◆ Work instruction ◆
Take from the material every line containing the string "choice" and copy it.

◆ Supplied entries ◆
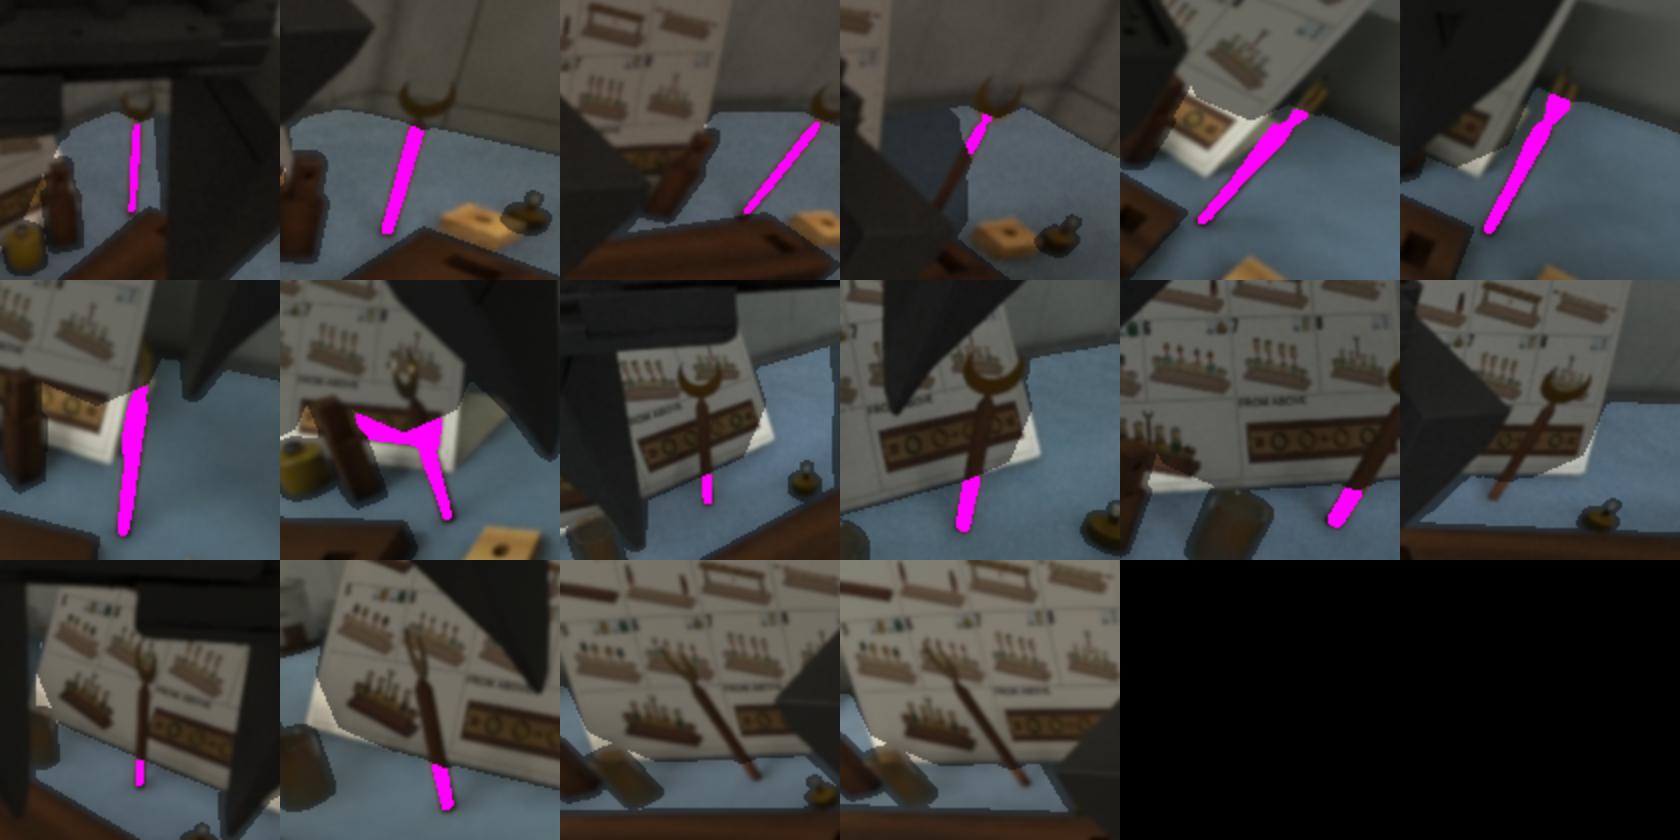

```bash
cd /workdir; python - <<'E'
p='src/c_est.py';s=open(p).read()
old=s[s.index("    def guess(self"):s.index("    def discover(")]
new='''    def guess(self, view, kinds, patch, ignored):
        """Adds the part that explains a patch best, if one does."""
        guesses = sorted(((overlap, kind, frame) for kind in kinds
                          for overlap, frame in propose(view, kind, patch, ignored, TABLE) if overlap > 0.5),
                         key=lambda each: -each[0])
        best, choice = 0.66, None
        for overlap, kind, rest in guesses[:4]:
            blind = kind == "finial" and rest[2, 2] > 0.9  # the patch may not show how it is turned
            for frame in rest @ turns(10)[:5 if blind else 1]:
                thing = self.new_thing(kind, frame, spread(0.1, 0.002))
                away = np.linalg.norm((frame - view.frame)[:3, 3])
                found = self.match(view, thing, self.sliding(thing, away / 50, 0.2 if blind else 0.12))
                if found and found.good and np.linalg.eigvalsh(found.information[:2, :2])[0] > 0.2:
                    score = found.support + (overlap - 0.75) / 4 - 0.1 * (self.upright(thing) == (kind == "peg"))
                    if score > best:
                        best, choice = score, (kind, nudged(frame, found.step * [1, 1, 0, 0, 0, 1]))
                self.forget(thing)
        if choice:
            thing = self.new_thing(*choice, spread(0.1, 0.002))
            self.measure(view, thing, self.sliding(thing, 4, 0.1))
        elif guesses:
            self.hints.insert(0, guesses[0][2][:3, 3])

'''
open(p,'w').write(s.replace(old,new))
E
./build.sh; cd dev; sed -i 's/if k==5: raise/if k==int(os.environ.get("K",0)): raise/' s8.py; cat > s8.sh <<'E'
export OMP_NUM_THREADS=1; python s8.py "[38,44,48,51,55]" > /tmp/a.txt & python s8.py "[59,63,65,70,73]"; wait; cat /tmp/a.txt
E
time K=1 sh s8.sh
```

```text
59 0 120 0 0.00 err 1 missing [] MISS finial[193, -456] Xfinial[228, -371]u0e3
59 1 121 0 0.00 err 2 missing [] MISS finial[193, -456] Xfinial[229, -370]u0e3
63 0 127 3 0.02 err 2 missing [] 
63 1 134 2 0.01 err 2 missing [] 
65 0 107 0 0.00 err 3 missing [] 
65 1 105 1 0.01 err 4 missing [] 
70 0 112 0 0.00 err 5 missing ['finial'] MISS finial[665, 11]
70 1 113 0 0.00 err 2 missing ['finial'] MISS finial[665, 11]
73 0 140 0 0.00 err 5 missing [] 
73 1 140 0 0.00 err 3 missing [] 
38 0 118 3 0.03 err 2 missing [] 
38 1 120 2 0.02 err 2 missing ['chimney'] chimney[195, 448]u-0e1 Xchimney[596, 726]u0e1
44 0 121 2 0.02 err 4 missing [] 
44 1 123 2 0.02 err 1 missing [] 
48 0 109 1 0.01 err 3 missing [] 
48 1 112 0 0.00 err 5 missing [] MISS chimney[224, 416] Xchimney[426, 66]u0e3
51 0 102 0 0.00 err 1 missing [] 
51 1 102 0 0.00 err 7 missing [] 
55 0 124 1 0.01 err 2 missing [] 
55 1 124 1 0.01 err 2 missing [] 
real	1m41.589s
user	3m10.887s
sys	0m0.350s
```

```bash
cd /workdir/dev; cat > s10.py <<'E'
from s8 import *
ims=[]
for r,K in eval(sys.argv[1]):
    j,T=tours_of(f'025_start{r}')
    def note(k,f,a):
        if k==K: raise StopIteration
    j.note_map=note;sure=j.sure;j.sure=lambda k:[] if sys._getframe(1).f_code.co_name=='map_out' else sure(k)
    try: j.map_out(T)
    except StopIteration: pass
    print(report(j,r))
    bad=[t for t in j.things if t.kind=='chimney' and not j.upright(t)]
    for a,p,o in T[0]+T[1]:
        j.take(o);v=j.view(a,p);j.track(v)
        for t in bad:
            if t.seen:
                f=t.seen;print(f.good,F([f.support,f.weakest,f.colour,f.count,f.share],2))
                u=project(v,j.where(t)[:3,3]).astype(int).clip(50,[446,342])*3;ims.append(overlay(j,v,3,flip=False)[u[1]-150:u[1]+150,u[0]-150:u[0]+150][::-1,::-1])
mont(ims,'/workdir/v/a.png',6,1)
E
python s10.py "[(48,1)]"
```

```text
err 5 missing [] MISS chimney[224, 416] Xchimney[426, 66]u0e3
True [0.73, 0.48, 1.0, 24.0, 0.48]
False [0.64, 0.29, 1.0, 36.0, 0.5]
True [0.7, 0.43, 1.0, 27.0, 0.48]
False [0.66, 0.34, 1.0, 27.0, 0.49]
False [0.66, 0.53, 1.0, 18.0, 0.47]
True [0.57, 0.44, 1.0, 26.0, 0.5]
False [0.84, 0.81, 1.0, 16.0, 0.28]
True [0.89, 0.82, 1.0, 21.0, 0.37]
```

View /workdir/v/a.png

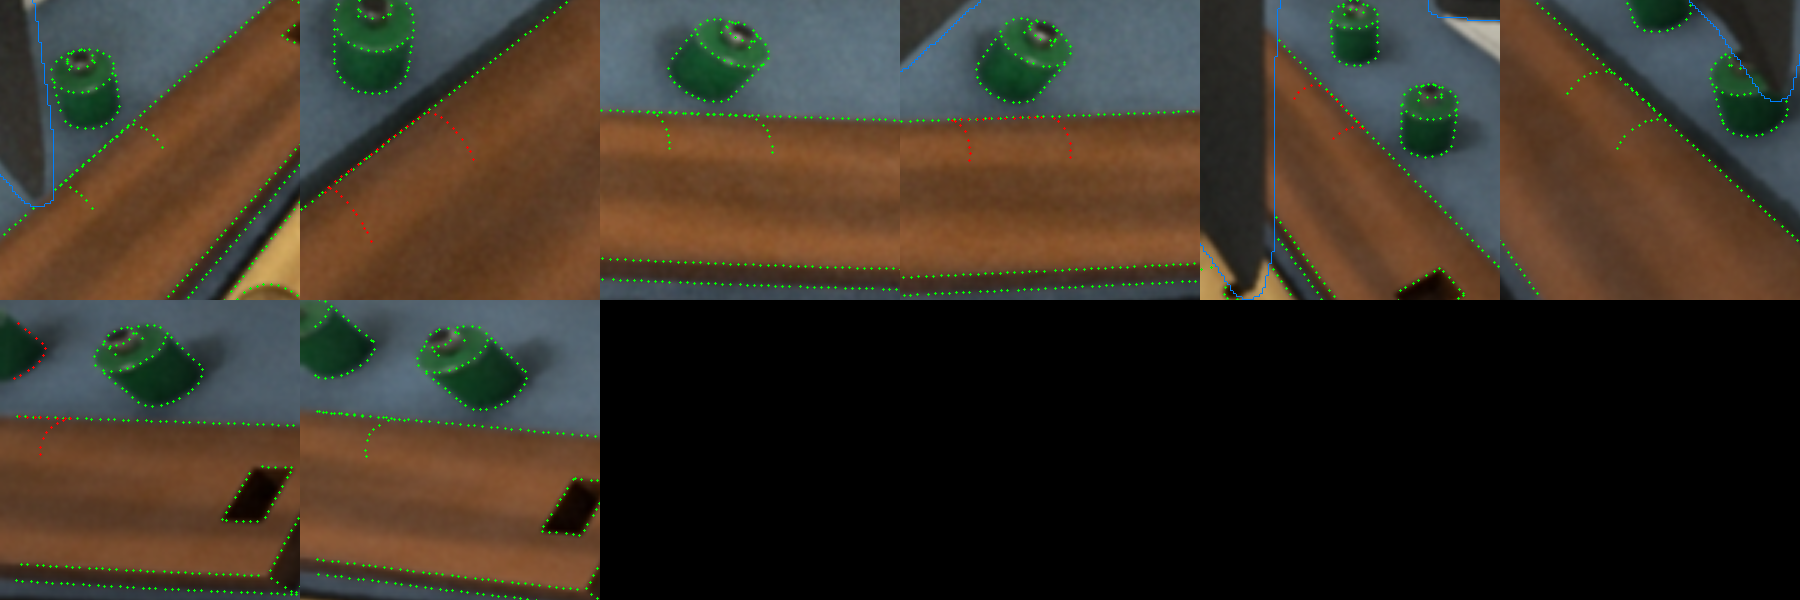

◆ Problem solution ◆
        best, choice = 0.66, None
                        best, choice = score, (kind, nudged(frame, found.step * [1, 1, 0, 0, 0, 1]))
        if choice:
            thing = self.new_thing(*choice, spread(0.1, 0.002))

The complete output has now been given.